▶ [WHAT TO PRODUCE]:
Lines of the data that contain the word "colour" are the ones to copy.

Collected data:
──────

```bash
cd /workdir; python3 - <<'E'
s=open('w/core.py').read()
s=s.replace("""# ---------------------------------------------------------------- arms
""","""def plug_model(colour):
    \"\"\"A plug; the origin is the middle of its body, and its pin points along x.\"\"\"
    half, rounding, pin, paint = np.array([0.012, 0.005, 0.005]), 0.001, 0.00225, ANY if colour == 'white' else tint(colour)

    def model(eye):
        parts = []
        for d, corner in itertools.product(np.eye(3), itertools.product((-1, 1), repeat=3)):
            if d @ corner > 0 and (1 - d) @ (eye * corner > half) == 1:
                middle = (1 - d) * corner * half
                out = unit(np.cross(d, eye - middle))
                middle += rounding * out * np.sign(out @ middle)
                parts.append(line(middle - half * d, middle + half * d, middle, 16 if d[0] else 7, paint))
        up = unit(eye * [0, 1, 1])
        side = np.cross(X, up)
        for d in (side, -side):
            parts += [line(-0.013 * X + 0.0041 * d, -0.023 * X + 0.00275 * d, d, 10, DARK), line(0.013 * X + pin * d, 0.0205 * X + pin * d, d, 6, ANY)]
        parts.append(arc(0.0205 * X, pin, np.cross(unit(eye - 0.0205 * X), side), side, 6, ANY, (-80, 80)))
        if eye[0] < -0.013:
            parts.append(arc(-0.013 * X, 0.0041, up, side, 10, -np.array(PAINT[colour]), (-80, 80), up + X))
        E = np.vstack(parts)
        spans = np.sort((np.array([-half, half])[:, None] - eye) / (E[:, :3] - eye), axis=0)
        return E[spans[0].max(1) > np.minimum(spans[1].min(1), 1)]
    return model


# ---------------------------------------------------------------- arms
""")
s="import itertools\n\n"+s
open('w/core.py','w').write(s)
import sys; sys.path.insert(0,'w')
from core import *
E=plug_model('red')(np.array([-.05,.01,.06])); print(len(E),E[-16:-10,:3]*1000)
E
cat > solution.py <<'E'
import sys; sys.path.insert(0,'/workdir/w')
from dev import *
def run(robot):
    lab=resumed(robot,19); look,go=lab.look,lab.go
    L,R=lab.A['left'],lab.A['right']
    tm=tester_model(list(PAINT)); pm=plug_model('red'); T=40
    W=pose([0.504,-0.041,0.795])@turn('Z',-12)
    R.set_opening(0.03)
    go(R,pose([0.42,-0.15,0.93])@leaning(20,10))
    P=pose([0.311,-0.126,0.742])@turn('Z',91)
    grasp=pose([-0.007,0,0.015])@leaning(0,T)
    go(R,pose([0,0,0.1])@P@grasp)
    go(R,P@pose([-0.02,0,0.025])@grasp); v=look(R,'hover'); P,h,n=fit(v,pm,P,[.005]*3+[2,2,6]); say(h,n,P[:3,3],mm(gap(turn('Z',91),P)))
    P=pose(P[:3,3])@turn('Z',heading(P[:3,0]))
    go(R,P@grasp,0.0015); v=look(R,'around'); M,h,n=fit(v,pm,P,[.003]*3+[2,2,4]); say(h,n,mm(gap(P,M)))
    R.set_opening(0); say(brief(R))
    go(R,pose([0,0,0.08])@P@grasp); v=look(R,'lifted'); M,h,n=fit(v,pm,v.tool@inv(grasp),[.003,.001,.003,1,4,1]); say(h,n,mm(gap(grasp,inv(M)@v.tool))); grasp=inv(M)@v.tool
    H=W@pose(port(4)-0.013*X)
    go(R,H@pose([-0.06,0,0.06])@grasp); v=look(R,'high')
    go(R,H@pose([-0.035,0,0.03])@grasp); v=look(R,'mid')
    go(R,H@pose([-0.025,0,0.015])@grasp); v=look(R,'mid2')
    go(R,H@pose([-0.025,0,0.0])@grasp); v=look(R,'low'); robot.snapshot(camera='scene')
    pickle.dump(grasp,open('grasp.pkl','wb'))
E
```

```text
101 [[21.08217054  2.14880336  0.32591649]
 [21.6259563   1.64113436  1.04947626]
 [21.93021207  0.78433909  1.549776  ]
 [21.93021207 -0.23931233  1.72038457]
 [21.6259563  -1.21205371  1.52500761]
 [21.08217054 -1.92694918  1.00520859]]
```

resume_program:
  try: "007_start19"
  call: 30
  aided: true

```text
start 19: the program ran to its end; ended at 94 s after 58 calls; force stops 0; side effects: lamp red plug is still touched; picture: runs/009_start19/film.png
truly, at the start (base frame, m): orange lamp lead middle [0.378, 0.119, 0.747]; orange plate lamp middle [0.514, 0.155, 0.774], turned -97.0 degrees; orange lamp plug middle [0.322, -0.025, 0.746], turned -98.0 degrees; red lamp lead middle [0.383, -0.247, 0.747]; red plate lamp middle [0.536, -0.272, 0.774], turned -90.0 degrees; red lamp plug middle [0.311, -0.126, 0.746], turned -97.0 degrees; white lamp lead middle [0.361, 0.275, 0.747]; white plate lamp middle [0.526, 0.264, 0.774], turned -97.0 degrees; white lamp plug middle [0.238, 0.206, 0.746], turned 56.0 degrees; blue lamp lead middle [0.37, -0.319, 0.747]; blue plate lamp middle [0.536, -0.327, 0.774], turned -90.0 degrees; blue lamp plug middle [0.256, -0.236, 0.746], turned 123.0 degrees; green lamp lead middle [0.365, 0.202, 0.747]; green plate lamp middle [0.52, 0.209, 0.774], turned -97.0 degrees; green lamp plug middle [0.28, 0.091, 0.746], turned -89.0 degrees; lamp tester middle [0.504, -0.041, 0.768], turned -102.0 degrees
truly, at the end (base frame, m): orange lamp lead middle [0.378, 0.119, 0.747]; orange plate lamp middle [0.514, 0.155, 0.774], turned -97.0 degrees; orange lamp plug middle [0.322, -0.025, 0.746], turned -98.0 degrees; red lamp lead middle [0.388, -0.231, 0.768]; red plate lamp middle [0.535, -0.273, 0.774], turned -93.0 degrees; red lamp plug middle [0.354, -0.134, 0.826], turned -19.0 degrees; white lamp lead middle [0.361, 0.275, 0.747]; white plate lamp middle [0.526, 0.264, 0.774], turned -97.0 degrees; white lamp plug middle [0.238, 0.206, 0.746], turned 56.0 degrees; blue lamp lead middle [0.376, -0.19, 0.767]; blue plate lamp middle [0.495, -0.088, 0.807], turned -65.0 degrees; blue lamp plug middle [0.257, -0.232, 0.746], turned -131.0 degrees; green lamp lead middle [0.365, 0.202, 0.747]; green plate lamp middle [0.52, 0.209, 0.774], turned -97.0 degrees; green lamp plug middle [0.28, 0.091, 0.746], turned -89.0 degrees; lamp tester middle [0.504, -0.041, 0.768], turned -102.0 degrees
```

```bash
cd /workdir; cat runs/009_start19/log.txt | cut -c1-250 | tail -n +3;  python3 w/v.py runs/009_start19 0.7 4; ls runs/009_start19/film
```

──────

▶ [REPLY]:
""","""def plug_model(colour):
    half, rounding, pin, paint = np.array([0.012, 0.005, 0.005]), 0.001, 0.00225, ANY if colour == 'white' else tint(colour)
            parts.append(arc(-0.013 * X, 0.0041, up, side, 10, -np.array(PAINT[colour]), (-80, 80), up + X))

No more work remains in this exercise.